I wish there were! But sadly no. There do exist wonderful examples put together by Bob when we discussed this type of thing. It should be on the old dev list archive.

But there’s also a good reason why something like this doesn’t have a template: it doesn’t happen often. Meaning, I don’t think we’ve added a new Stan type since the lkj stuff. In some sense, you’re all in uncharted territory and you just need to make a strong proposal. I’m sure that’ll be ok and then it’s the hard work of implementing it properly.

A set of targets would be good. WhT questions would we need to answer?

That’s super tough to answer before anyone even knows what you’re trying to do!

I don’t think anyone would be looking for a full specification, but writing out how it would affect users would really help.
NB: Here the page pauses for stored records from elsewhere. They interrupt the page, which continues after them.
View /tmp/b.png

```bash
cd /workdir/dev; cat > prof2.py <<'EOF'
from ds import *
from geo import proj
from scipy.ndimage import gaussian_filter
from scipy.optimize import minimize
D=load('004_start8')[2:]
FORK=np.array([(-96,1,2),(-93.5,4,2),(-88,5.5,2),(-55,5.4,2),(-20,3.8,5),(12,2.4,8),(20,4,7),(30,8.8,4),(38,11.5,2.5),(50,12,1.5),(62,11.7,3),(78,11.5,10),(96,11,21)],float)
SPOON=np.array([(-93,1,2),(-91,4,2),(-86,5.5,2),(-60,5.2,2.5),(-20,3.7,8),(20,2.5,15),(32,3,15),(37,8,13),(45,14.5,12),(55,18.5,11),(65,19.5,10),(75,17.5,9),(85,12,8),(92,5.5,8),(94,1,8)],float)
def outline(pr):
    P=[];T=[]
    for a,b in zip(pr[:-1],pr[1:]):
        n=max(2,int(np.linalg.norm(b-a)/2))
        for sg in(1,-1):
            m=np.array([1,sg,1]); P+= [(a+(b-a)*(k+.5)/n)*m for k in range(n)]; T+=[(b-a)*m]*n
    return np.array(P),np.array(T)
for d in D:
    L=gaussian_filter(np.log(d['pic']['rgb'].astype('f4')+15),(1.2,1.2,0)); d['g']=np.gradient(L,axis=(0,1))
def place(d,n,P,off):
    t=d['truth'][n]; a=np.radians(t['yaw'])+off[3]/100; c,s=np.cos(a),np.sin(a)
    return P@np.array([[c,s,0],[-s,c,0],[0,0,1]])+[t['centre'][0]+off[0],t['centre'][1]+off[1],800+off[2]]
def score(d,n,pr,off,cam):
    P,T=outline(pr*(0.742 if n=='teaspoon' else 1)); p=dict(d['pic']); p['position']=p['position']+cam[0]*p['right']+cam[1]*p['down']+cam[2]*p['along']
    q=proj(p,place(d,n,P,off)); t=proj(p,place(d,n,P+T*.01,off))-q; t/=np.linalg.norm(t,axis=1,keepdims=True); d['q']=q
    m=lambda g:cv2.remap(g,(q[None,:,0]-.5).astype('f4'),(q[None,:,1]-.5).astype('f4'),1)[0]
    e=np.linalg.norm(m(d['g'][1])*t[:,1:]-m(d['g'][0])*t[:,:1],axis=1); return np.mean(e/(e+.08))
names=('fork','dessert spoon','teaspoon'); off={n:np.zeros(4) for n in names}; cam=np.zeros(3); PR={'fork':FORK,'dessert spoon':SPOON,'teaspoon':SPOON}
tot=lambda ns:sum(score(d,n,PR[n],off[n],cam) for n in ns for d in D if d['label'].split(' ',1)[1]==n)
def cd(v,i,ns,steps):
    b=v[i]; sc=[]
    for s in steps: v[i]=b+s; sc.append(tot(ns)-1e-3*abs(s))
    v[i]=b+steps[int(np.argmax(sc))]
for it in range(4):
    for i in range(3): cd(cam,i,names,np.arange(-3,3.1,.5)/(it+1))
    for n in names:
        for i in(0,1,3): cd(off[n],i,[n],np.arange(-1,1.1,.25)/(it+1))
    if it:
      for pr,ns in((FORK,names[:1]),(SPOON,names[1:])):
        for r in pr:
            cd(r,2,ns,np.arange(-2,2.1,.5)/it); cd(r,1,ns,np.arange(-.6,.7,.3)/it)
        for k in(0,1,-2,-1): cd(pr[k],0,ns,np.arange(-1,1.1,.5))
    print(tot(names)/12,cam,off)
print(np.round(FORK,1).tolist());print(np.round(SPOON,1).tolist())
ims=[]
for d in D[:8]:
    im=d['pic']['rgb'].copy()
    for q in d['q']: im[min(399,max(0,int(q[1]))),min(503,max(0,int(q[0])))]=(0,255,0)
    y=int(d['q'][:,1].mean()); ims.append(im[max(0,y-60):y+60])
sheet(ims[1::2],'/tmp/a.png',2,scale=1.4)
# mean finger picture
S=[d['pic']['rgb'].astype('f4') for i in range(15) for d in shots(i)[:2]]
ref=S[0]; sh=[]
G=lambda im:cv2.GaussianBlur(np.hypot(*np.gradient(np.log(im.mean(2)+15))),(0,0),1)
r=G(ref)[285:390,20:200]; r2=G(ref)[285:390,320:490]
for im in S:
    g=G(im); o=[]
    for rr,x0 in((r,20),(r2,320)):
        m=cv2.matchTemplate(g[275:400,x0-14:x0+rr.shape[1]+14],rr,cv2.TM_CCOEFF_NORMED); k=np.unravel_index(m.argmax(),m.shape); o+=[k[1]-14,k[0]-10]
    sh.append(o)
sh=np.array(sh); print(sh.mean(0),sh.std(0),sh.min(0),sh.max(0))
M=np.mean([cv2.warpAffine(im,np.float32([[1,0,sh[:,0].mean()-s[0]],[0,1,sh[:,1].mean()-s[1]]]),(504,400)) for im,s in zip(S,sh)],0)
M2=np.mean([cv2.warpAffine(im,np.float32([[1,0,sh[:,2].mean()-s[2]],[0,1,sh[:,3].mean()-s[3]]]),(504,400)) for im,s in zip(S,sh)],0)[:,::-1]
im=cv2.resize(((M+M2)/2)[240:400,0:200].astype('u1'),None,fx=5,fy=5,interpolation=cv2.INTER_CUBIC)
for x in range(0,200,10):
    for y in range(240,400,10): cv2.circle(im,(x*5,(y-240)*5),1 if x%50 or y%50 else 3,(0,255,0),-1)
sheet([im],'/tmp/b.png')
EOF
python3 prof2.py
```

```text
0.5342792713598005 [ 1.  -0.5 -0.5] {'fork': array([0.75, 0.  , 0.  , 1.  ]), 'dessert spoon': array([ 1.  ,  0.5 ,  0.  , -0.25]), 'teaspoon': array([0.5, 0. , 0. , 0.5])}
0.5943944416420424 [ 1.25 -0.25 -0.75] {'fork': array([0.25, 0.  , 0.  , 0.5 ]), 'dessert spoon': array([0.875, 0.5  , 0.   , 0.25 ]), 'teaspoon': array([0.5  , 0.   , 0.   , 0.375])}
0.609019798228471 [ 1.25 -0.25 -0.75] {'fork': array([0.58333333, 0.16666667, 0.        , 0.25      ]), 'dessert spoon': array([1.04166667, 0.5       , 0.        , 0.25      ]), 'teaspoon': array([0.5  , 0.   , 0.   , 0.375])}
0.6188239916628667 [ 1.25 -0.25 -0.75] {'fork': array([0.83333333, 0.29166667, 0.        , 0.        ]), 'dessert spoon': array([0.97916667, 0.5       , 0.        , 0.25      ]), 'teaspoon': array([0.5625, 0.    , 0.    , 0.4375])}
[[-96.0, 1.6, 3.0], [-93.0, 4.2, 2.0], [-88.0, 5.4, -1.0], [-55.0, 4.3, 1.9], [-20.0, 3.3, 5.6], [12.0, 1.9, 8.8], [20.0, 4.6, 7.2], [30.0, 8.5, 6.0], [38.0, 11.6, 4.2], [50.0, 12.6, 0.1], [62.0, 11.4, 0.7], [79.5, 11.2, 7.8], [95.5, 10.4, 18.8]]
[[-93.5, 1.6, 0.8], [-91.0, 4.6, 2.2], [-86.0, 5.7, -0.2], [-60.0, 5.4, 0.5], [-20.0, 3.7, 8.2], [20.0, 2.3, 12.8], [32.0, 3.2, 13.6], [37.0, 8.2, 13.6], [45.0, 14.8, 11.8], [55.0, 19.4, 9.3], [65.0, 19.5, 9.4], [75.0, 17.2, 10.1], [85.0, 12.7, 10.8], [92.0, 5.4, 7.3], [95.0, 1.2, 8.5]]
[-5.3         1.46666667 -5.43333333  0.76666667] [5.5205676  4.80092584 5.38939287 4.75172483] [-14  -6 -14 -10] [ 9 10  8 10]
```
If you’re able to explain how it looks for users, the rest is implementation details. The first thing is to just describe, as clearly as possible, how users would work with it. As a decent guide, maybe look at the user guide and write doc at that level and it should suffice.

For example:

  • Are you trying to add a new Stan type? If so, what does the declaration look like and why?

  • Is there a way to construct it after declaration? Why or why not?

  • what operations need to be defined? Or what’s the minimal set of operations needed?

Btw, I should have mentioned that this isn’t a requirement. If you wrote a well speced issue and a set of pull requests that implemented it cleanly and it’s really easy to read, you don’t actually need to make a proposal at all! You’d still need the user-facing doc that I mentioned.

If you just wanted to implement it at the math library without it being part of the language, then it’s even easier. If you can fit within the API that’s already there, just show it’s better. If it’s different, but better, that’s great if it has good design, good coding, and doesn’t add too much technical debt. Of course, that’s much harder to do in a vacuum, but it can be done that way.